I’d love to hear from you, K.

“DUTY / DEON” wins the January Arc Award of Awesomeness

children to their curiosity / … / poets to their truth

Thank you shayne avec i grec for choosing my poem “Duty / Deon” as the winner of Arc‘s January prompt, Duty. Just click the link here to read the poem.

This is a thrill to have my writing recognized by Arc Poetry Magazine.
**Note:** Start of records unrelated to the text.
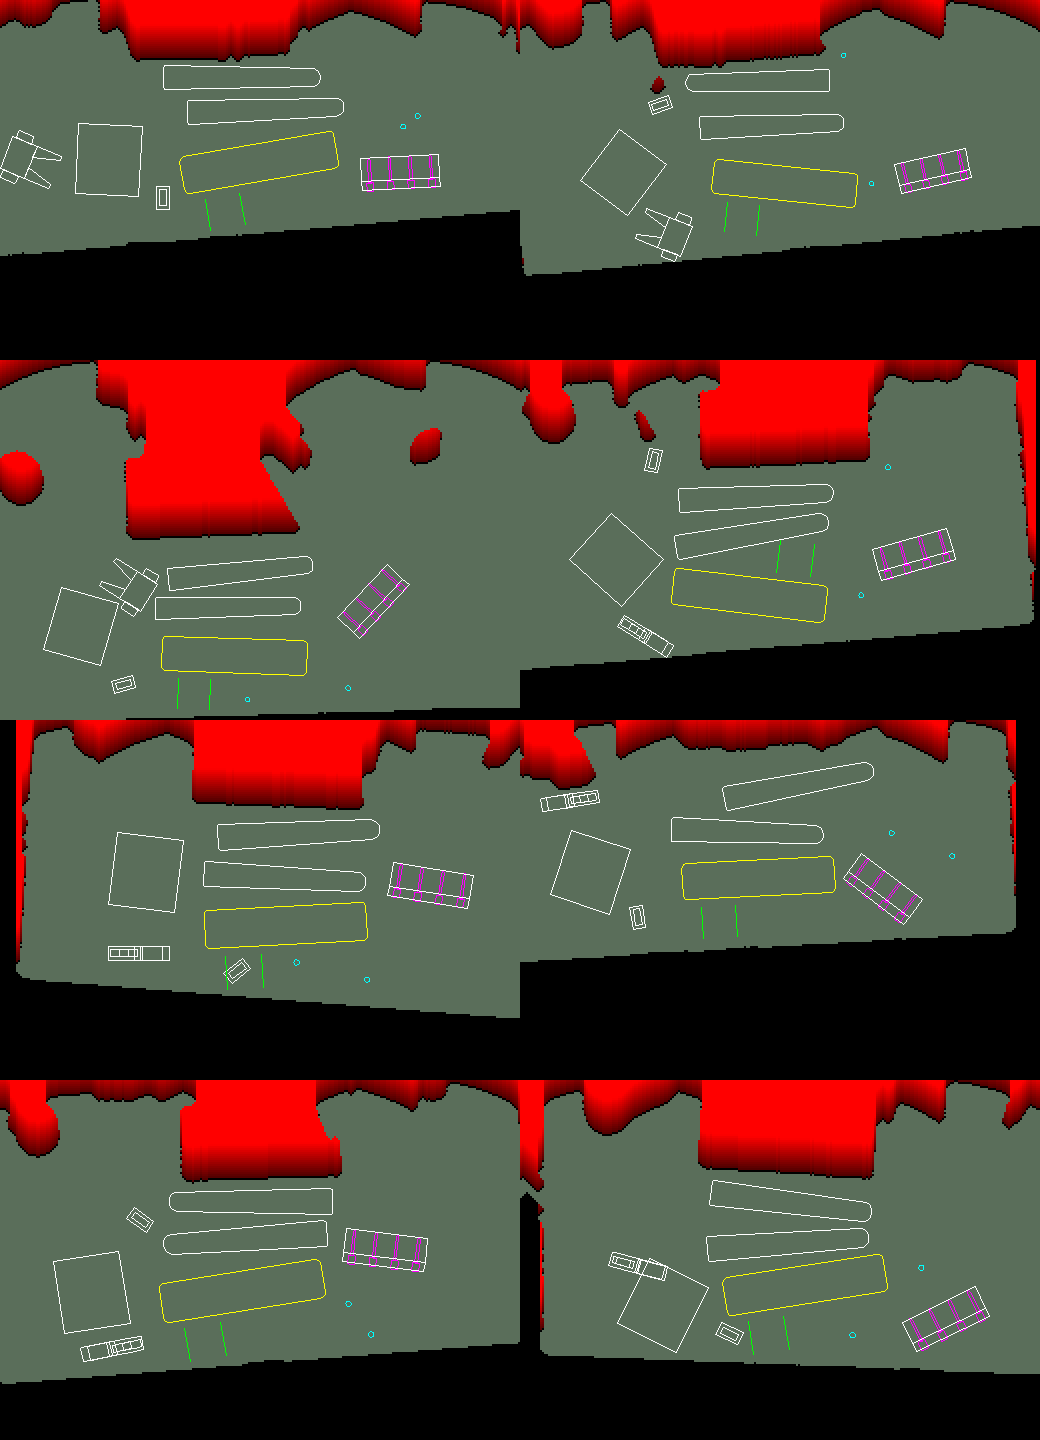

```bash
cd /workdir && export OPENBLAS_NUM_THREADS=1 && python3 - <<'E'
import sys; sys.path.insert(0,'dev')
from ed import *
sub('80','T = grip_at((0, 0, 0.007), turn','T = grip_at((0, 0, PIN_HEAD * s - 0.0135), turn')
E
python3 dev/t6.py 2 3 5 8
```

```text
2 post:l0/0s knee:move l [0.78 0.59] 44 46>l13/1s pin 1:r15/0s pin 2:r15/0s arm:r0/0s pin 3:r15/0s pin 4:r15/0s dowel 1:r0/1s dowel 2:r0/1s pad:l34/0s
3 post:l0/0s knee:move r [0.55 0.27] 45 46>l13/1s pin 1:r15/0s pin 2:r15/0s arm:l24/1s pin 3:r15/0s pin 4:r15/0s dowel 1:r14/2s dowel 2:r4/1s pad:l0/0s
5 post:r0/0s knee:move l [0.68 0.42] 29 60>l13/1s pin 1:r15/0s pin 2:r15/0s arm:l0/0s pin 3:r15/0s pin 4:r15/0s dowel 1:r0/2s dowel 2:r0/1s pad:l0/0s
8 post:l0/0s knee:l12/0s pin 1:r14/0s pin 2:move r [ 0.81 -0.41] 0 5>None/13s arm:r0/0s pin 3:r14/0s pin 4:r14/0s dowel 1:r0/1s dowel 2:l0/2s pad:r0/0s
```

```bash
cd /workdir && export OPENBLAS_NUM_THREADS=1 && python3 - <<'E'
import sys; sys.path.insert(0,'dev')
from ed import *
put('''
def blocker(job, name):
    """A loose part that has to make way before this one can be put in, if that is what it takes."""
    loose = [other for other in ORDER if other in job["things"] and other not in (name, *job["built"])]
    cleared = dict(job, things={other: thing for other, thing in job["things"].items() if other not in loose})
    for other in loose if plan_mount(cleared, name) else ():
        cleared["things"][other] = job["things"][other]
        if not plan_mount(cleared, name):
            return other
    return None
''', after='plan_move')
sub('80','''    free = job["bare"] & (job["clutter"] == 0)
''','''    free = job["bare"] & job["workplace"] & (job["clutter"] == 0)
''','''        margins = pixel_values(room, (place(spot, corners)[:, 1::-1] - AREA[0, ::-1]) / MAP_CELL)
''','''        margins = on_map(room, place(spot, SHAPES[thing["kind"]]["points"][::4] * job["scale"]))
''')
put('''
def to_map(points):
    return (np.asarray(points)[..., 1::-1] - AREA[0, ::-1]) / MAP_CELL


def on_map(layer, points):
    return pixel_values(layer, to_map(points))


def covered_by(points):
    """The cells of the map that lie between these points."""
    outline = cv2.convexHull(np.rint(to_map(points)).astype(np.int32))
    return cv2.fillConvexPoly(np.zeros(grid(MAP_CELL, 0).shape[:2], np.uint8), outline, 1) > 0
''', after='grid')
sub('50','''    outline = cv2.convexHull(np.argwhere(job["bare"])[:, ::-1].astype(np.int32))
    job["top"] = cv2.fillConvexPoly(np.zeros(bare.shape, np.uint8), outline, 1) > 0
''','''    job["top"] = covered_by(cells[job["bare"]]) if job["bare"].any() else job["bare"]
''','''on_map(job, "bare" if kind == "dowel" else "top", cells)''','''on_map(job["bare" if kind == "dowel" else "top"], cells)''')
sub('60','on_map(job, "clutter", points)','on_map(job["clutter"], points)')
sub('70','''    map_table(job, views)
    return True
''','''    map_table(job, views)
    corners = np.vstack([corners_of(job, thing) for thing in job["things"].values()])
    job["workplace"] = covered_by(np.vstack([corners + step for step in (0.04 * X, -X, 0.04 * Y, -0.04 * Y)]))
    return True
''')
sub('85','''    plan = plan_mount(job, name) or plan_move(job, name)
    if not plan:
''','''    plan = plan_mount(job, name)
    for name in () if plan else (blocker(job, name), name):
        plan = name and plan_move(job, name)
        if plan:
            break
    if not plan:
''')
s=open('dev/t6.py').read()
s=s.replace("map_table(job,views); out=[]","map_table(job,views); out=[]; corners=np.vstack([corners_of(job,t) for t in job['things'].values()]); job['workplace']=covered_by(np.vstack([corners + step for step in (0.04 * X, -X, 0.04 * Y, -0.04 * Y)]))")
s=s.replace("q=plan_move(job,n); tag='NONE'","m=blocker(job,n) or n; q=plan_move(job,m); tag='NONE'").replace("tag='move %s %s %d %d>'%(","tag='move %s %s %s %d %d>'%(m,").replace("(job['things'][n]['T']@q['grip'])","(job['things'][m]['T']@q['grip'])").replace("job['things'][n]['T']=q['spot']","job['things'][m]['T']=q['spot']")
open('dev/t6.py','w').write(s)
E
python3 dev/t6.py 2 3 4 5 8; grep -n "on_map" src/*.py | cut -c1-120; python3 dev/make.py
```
Please like (if you do) and share your thoughts (either way).

K.

“Haibun: of Hunger & Fire” published in Amethyst Review

Thank you, Sarah Law, for accepting my “Haibun: Of Hunger & Fire” for publication in Amethyst Review.

HAIBUN: OF HUNGER & FIRE

A chorus of chick-a-dee-dee-dee greets late winter dawn and spring-hungry us, who clutch mugs of hot coffee against the chill. A flock of chickadees cluster in the barberry bush now doused with snow, their black caps barely visible within the weave of pencil-thin branches. But their bobbing dark heads give them away among last summer’s shrivelled red berries and a few clinging leaves. In groups of five or six, they wing to the feeder and back again, a circus lilting through air, sunflower seeds clasped in their toes. Blue jays, nesting in the evergreens across the way, also wake hungry. They screech a slurring jaay, jaay – whether to intimidate or pre-emptive to mob – I don’t know. The tiny chickadees keep a distance from the raucous bully-blues. You stoke the fire; sparks rise; woodsmoke scents the air.

Snow blankets barberry
Birds jostle for sunflower seeds
Sparks quickly settle

A “haibun” is a Japanese literary term that we can trace back to the poet Matsuo Basho (17th century). Essentially, it is a paragraph-long prose narrative followed by a 17-syllable “haiku.” Haibuns tend to focus on landscape scenes and anecdotes. Style-wise, a haibun is imagistic and captures a moment in time.

I hope that you enjoy this one and that you will leave a comment and share.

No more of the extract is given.